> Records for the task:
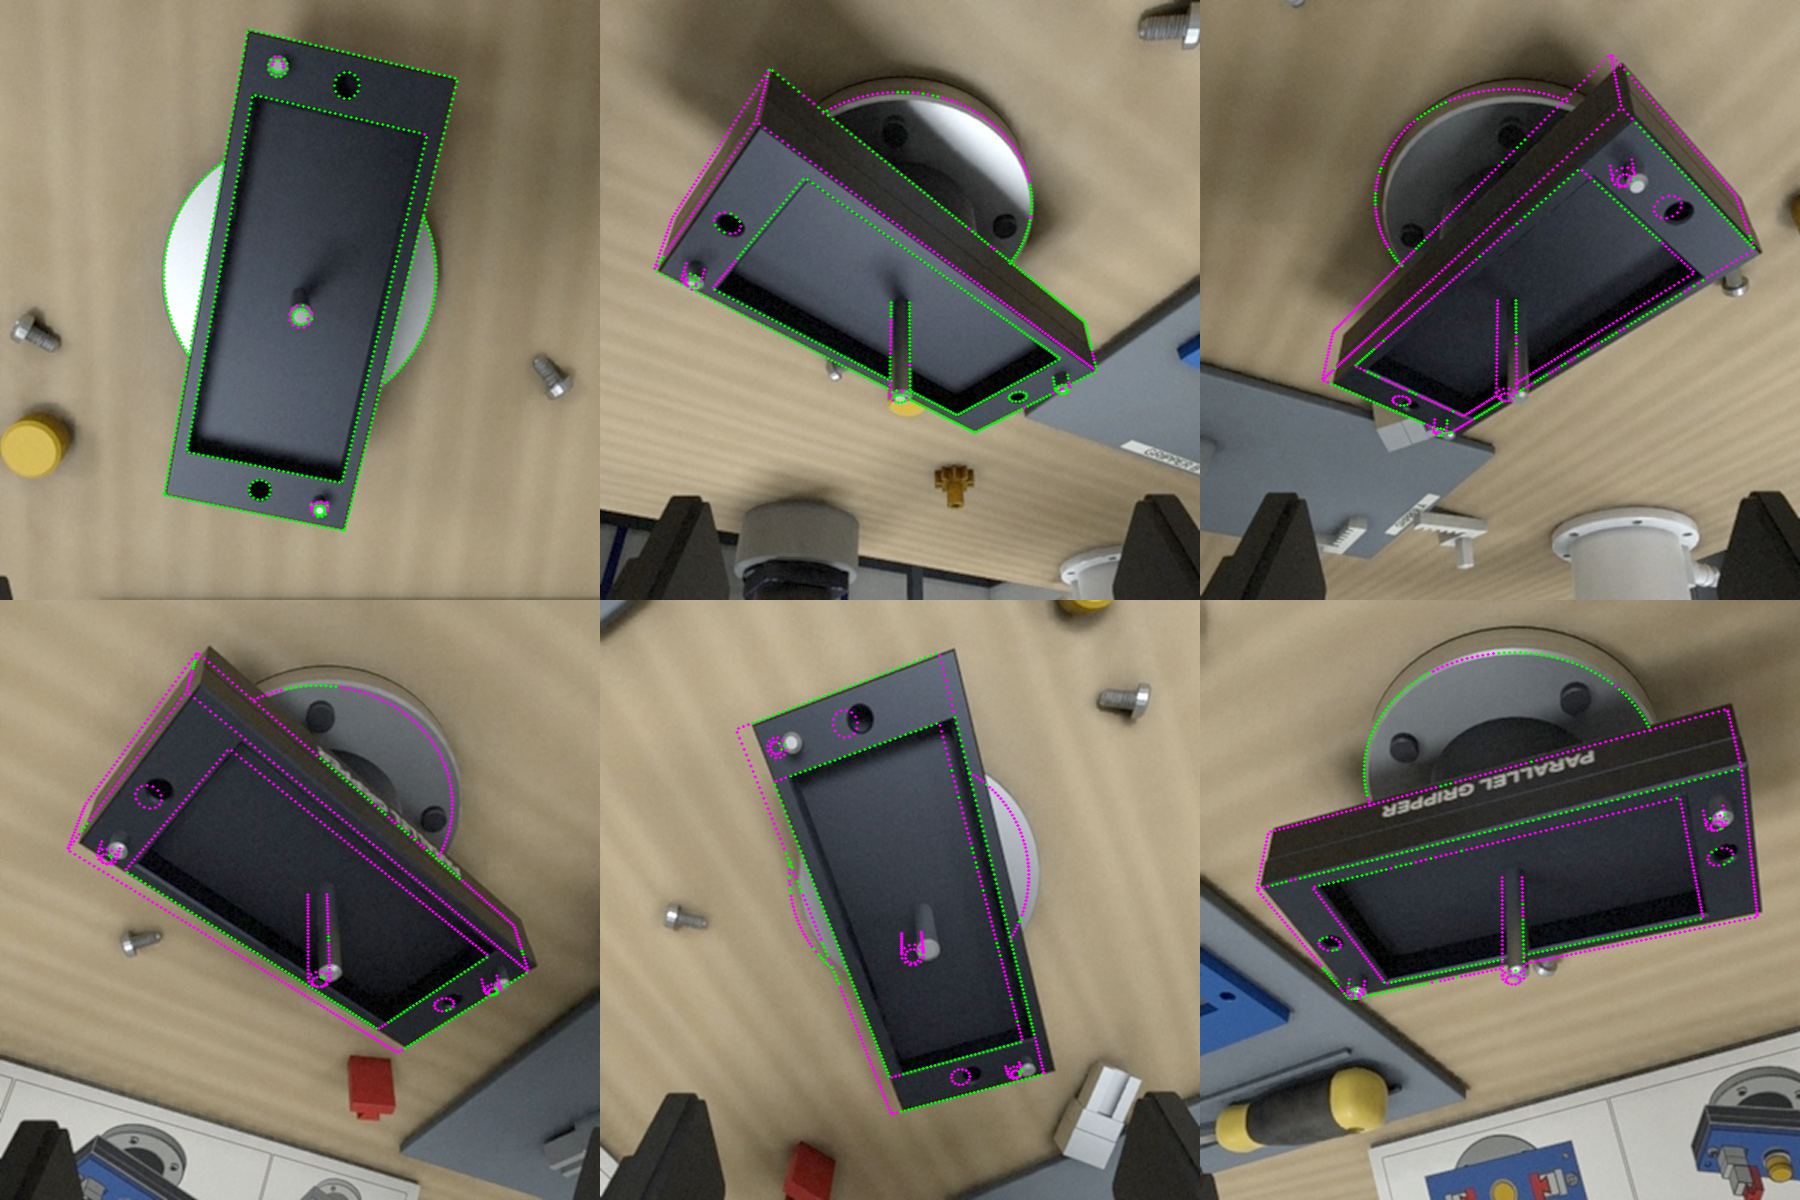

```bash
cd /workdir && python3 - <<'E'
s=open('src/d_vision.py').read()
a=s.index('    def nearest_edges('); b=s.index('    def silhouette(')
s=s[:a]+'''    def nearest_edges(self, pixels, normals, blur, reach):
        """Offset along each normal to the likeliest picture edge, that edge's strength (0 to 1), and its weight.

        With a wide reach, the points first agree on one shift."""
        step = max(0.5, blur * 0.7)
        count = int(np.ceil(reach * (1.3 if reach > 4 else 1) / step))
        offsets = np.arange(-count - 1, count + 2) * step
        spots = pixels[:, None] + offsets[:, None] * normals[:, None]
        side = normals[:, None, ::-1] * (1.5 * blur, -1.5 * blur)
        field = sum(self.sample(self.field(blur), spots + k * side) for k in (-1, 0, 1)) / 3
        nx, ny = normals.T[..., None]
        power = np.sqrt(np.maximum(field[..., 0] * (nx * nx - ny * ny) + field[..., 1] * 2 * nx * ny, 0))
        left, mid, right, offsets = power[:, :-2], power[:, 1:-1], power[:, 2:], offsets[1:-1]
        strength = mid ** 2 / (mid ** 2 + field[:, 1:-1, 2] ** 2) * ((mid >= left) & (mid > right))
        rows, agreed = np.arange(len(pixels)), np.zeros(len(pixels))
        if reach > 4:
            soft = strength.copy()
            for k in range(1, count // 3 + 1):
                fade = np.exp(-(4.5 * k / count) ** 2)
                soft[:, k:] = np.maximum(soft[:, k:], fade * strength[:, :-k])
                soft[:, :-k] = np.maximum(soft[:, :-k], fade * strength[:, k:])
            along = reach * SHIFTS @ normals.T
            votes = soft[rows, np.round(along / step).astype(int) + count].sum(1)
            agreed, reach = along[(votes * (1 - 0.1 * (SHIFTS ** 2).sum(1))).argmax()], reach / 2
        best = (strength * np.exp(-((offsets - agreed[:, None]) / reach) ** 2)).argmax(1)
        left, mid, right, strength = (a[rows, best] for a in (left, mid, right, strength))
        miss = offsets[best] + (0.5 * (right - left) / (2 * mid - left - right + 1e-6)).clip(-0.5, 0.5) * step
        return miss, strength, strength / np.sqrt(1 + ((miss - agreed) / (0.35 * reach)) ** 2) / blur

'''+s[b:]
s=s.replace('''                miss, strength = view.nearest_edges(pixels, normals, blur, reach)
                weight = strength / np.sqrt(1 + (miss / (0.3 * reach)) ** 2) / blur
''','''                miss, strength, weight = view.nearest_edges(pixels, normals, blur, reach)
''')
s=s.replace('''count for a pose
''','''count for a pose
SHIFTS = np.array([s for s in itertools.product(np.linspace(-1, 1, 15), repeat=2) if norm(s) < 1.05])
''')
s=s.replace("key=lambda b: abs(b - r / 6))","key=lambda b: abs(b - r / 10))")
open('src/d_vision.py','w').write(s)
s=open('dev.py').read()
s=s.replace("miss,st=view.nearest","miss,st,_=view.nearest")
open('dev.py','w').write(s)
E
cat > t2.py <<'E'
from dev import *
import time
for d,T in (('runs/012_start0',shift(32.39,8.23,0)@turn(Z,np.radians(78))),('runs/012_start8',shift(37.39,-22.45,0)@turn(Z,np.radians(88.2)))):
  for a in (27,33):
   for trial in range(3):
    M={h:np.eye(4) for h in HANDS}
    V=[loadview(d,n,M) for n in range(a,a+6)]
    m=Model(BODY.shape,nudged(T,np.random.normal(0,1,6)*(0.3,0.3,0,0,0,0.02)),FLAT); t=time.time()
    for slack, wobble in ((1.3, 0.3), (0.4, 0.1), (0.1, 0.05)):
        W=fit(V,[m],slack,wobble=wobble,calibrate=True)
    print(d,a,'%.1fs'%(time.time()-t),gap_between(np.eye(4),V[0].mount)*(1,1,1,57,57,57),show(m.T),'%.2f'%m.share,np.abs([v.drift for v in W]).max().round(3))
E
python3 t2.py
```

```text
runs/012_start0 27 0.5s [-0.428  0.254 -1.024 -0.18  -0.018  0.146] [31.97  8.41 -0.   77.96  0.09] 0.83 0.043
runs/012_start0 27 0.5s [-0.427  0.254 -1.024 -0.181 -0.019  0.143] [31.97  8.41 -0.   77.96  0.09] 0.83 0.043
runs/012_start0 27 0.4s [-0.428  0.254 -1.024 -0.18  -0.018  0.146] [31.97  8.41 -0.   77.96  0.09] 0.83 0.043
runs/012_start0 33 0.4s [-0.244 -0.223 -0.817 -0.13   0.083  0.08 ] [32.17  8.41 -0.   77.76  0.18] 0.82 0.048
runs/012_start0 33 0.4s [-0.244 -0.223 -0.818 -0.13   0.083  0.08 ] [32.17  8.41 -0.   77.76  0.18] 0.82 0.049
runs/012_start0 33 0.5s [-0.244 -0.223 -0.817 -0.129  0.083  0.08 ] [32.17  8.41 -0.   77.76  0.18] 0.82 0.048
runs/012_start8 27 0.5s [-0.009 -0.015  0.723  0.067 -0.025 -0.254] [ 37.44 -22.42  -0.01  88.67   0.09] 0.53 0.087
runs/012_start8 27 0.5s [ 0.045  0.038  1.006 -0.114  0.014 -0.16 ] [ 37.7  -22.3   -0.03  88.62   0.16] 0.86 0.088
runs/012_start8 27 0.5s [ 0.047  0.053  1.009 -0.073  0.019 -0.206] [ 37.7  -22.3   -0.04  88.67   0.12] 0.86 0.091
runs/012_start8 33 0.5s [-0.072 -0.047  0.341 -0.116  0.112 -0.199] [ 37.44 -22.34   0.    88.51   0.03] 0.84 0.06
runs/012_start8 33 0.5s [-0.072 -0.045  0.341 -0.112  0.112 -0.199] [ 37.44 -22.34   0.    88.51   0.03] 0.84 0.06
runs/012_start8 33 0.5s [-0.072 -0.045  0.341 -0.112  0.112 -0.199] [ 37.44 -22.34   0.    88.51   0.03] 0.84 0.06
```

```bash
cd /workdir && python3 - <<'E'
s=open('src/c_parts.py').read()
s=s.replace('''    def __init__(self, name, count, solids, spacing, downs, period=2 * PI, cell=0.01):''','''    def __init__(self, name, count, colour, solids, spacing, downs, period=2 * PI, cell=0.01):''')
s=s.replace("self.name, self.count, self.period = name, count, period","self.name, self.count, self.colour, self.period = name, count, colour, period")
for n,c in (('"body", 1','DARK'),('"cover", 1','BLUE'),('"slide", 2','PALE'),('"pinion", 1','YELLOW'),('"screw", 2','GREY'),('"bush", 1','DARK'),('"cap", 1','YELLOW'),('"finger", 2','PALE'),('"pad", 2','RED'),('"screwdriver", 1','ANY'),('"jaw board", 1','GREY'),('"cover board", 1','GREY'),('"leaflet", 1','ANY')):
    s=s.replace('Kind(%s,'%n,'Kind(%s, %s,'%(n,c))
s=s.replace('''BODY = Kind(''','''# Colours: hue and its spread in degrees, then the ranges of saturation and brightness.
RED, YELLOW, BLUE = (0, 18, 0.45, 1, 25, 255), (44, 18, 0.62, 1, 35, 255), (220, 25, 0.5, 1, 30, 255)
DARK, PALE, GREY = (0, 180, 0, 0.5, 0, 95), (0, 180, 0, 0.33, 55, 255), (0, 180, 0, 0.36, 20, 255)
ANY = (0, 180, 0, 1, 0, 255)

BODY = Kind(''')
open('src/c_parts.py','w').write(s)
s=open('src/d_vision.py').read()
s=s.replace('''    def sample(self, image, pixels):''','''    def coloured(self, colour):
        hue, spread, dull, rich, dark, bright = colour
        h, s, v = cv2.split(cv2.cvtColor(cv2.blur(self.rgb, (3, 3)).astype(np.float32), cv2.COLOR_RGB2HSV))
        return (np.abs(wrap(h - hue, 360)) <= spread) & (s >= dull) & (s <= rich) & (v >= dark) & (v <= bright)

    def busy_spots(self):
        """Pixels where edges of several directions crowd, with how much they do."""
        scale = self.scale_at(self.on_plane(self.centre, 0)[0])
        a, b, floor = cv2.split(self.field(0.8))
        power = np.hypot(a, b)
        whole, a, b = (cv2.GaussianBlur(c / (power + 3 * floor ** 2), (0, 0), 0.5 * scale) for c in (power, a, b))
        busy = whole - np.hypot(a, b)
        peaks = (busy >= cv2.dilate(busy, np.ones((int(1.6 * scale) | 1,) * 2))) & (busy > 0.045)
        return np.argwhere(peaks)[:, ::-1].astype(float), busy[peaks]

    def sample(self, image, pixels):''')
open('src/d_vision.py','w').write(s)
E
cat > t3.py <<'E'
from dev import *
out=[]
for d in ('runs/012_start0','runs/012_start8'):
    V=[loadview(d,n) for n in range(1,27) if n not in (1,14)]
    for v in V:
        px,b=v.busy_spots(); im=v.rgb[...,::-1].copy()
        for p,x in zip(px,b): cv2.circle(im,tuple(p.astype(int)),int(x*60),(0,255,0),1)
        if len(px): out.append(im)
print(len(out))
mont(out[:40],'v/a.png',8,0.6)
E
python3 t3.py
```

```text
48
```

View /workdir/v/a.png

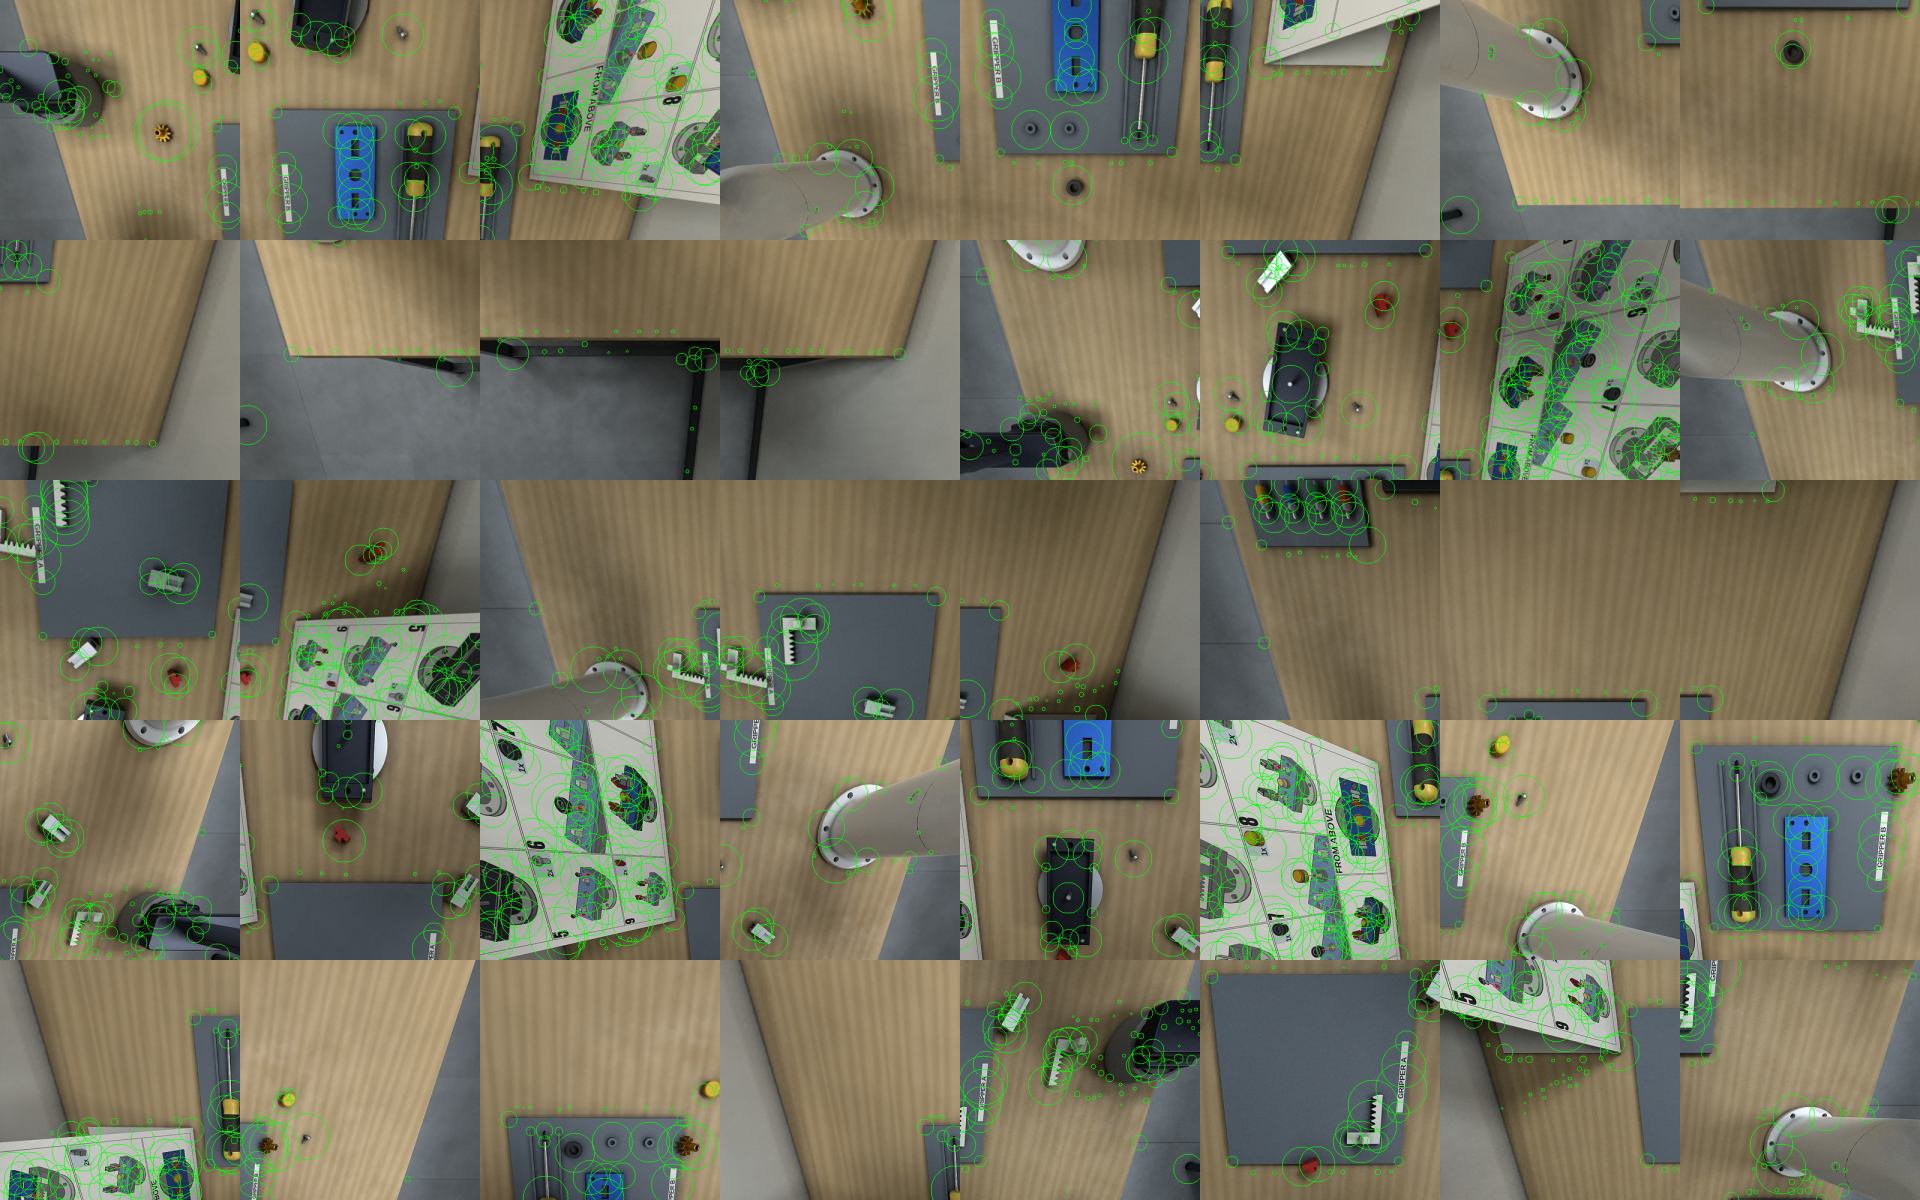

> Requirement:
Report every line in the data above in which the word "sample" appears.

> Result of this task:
        field = sum(self.sample(self.field(blur), spots + k * side) for k in (-1, 0, 1)) / 3
s=s.replace('''    def sample(self, image, pixels):''','''    def coloured(self, colour):
    def sample(self, image, pixels):''')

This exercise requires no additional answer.